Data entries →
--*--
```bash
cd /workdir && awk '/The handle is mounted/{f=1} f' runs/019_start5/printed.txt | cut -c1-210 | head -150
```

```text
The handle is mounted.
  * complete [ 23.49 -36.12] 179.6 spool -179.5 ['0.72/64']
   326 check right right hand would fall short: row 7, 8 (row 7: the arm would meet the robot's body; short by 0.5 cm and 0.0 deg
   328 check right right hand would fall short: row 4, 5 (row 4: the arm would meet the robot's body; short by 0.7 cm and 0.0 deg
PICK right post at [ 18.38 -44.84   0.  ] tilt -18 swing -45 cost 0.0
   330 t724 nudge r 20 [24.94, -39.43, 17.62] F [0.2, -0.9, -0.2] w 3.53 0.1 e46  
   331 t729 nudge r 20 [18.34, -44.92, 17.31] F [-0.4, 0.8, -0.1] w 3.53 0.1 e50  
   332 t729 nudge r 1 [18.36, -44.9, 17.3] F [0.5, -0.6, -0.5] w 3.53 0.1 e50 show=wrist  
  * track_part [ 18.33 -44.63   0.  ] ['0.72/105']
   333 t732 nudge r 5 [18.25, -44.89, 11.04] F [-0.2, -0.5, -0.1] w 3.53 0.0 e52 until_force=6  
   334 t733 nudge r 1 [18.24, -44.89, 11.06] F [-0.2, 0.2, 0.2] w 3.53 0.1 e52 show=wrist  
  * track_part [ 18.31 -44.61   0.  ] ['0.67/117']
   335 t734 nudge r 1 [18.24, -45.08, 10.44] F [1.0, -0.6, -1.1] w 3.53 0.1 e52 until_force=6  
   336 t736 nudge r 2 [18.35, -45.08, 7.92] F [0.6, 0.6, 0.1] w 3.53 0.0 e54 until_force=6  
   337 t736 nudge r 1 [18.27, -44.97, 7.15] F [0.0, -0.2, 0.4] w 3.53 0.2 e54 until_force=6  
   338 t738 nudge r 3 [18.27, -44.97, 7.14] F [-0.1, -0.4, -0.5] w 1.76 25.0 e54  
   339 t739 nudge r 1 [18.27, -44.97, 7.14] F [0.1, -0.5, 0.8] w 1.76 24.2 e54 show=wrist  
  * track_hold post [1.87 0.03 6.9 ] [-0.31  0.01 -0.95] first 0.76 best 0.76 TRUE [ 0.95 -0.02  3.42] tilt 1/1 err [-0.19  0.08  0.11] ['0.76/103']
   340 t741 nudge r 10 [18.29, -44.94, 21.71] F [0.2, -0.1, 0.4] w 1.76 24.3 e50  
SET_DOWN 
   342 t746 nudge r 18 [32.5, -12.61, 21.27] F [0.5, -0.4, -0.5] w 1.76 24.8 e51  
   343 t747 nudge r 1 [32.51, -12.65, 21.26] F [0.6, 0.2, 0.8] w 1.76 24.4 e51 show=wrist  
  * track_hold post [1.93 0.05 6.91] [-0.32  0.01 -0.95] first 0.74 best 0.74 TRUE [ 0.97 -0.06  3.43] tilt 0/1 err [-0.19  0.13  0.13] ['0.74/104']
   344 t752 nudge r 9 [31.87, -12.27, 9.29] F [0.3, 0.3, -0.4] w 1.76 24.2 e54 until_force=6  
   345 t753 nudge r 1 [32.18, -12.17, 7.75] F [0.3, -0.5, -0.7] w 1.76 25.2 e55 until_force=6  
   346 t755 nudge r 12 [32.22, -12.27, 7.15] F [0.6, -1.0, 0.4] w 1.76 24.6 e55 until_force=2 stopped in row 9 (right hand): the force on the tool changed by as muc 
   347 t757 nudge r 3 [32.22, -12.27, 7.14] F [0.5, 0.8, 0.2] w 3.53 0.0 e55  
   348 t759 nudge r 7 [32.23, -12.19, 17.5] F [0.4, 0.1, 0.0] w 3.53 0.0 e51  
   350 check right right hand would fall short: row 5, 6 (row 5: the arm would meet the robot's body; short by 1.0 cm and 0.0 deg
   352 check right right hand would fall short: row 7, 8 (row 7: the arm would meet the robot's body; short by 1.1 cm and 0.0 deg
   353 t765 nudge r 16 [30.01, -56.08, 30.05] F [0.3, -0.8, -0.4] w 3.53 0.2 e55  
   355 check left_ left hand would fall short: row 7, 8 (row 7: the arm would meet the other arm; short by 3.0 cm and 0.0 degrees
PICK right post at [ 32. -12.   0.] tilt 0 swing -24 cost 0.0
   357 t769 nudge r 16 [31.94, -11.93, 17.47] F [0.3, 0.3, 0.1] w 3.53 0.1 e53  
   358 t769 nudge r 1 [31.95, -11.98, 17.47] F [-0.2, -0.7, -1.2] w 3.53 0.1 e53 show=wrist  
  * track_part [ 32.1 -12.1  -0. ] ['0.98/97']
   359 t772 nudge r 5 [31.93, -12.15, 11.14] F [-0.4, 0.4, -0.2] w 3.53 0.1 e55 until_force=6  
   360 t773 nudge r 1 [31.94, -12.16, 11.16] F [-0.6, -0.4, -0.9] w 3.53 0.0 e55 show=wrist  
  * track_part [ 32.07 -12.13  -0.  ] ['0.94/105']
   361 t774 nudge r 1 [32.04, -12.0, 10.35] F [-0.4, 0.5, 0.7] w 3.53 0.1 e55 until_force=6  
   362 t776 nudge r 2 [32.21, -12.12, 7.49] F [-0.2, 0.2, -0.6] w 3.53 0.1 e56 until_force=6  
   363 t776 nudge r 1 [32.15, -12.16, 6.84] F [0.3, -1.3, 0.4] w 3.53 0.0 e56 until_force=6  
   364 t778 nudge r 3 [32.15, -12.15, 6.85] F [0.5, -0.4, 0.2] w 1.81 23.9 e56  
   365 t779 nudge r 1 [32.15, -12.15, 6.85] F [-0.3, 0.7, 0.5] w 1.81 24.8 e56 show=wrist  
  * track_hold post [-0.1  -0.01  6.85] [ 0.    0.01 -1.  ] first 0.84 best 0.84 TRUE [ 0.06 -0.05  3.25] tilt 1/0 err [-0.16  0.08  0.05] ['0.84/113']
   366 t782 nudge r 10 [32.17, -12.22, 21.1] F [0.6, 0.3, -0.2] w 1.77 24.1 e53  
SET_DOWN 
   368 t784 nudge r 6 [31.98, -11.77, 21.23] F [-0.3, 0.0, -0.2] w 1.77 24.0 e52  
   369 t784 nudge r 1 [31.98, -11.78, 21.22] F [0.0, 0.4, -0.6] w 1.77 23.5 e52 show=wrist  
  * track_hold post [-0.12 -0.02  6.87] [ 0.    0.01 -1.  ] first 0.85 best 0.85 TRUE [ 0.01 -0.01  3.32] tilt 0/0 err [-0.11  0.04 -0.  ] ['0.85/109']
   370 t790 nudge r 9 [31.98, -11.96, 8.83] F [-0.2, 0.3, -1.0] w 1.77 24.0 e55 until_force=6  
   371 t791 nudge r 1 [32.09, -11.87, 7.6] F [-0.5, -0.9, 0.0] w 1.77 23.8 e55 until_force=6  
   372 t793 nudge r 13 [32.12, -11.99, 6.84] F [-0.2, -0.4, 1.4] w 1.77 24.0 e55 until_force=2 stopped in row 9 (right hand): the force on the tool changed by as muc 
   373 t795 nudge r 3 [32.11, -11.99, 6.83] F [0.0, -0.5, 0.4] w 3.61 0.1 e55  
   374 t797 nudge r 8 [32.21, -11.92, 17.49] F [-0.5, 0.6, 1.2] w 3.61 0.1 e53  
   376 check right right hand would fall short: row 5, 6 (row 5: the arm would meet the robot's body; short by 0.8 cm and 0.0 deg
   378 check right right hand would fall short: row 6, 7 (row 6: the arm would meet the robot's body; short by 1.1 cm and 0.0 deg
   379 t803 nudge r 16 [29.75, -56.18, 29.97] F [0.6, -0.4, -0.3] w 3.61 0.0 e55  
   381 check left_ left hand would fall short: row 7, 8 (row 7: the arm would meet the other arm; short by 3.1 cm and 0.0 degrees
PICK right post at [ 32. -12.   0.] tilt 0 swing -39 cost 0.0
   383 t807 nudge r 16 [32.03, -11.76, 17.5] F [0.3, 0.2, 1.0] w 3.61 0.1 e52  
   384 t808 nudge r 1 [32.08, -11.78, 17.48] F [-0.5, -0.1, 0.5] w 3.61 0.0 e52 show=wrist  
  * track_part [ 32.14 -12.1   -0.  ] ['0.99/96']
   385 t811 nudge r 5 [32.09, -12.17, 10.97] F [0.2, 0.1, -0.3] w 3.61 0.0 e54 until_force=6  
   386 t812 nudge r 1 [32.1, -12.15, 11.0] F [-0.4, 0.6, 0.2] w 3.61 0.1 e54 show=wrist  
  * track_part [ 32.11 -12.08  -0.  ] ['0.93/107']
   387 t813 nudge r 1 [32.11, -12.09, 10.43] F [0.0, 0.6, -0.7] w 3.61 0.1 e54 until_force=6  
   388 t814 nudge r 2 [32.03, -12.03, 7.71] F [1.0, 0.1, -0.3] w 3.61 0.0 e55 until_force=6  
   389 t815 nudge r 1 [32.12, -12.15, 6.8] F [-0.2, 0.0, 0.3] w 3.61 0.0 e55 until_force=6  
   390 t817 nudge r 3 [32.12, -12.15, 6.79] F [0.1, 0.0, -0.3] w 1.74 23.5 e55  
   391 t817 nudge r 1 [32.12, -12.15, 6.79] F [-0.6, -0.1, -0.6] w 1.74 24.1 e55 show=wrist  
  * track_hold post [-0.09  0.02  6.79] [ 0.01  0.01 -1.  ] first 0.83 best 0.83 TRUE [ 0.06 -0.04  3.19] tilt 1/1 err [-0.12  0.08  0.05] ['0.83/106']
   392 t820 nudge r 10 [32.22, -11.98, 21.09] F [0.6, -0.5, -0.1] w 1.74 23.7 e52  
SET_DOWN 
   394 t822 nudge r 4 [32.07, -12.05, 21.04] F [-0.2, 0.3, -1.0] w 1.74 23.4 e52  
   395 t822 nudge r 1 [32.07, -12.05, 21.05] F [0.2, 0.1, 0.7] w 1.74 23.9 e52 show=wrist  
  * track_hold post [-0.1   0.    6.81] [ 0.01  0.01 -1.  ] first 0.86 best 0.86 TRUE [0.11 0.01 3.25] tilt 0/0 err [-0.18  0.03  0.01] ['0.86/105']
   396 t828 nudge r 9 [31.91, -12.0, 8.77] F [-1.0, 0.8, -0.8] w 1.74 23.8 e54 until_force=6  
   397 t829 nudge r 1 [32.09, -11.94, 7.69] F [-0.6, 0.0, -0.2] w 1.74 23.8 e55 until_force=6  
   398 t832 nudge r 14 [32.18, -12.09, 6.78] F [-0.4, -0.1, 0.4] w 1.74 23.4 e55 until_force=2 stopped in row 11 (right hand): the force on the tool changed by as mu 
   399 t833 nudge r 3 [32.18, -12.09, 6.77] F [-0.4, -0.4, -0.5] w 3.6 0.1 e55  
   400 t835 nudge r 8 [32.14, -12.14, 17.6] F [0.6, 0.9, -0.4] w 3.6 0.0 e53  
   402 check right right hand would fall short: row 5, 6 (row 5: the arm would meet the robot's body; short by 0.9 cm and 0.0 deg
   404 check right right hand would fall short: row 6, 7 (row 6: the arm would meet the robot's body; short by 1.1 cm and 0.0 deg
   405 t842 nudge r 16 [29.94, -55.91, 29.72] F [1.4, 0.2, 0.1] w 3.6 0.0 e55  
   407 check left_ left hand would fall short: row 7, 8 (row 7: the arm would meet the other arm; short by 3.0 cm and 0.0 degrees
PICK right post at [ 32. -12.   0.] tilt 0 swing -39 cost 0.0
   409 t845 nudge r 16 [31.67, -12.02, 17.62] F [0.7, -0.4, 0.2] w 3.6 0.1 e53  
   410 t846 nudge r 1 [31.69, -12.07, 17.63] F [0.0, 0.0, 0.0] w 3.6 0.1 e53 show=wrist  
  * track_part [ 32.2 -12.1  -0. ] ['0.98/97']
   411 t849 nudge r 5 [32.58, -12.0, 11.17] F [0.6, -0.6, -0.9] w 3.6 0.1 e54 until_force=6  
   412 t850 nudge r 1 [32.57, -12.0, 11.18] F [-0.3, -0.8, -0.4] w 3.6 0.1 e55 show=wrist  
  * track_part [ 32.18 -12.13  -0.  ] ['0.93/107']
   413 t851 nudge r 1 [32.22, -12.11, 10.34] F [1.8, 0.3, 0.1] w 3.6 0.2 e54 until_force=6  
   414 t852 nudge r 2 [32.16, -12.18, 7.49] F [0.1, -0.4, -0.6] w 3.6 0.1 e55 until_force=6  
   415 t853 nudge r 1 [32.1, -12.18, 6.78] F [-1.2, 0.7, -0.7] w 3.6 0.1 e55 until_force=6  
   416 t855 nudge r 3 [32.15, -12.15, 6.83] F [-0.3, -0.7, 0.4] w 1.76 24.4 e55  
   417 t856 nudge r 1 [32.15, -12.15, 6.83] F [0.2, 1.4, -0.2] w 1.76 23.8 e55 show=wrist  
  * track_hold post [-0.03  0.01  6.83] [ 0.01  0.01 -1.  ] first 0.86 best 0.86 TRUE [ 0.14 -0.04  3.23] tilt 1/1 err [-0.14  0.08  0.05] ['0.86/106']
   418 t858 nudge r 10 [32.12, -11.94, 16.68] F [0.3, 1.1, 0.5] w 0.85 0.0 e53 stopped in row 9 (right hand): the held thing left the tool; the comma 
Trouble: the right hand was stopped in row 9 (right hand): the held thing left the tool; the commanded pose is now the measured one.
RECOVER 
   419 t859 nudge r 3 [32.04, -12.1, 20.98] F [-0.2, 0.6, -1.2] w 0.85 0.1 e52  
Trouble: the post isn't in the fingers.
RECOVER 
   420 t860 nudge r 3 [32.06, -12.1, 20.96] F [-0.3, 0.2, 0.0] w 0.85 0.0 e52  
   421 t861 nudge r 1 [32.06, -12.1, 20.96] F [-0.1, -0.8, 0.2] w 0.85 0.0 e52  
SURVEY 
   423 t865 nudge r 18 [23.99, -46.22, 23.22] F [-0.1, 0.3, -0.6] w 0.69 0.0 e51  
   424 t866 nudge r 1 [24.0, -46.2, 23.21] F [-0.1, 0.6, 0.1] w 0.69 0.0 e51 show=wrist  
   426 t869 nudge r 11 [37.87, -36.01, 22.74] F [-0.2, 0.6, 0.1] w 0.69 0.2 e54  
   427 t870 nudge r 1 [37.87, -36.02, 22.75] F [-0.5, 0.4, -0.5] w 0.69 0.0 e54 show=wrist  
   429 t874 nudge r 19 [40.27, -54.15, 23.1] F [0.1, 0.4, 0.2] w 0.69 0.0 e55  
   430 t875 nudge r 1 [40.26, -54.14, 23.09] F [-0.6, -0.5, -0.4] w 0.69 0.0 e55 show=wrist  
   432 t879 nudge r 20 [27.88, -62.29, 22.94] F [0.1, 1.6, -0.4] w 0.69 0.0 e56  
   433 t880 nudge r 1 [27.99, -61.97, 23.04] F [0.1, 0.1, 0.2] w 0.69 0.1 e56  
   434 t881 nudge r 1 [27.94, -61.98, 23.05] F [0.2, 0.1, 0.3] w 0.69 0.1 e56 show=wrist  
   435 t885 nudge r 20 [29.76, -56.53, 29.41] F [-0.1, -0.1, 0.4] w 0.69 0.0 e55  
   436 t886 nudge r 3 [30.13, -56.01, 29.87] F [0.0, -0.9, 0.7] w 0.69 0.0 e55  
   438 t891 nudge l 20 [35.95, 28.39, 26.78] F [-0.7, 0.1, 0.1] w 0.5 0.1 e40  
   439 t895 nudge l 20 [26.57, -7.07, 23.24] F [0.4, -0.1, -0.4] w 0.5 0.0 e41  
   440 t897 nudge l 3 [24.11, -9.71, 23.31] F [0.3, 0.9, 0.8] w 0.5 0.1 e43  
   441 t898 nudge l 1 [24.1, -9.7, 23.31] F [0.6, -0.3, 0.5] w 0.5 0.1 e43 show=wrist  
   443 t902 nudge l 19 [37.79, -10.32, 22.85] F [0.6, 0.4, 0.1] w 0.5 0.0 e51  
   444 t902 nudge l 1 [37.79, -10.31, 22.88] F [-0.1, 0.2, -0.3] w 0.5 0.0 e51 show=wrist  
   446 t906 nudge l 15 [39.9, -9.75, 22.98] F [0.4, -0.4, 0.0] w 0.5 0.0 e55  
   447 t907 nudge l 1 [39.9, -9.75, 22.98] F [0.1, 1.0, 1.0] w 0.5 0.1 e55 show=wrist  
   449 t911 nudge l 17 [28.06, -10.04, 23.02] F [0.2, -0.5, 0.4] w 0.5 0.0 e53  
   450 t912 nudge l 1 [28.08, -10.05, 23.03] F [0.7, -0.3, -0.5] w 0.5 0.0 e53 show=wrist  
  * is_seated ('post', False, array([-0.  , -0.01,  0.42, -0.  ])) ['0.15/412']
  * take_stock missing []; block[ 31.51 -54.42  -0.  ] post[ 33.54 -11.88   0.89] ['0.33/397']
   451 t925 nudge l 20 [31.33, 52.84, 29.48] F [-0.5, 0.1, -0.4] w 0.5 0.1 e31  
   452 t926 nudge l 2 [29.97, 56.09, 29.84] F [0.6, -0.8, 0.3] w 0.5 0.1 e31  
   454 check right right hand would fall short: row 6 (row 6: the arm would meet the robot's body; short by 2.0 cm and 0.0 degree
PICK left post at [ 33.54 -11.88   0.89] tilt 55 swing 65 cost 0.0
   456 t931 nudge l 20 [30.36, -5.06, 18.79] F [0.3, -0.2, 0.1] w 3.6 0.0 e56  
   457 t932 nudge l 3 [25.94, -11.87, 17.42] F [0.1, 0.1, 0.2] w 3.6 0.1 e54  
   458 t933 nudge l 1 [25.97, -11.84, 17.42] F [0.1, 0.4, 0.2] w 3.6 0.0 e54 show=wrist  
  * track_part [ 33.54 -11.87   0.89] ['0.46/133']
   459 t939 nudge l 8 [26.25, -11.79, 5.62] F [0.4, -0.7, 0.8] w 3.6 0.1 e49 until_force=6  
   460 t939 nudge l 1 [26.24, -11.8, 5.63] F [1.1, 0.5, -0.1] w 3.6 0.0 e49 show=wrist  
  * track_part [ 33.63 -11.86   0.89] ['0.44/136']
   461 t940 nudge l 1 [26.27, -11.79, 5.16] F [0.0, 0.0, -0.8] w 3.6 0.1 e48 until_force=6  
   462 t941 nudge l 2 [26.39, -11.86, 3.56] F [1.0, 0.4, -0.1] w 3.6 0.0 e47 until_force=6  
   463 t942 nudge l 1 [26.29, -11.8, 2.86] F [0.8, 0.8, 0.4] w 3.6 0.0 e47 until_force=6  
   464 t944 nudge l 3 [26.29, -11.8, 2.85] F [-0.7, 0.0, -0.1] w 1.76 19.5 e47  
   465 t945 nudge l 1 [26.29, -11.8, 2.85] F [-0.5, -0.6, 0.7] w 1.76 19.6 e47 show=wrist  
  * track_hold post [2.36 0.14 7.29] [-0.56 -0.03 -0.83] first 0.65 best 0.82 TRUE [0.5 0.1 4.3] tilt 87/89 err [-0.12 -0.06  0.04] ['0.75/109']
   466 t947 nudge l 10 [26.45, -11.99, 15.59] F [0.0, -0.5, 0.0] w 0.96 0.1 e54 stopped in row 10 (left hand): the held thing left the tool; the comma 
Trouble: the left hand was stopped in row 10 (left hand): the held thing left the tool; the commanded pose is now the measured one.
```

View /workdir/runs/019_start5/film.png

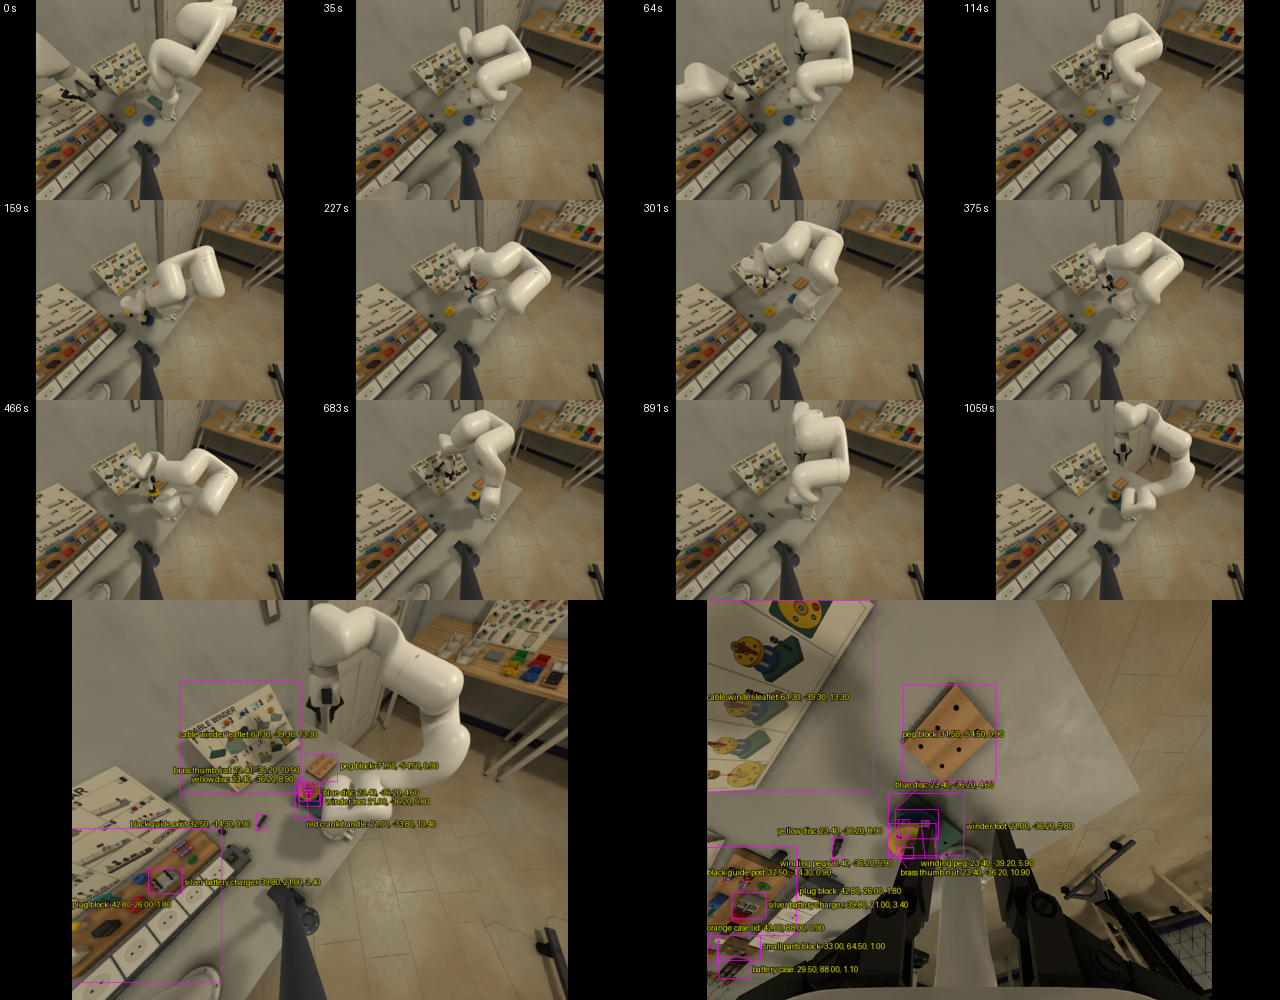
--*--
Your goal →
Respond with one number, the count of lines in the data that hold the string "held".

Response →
4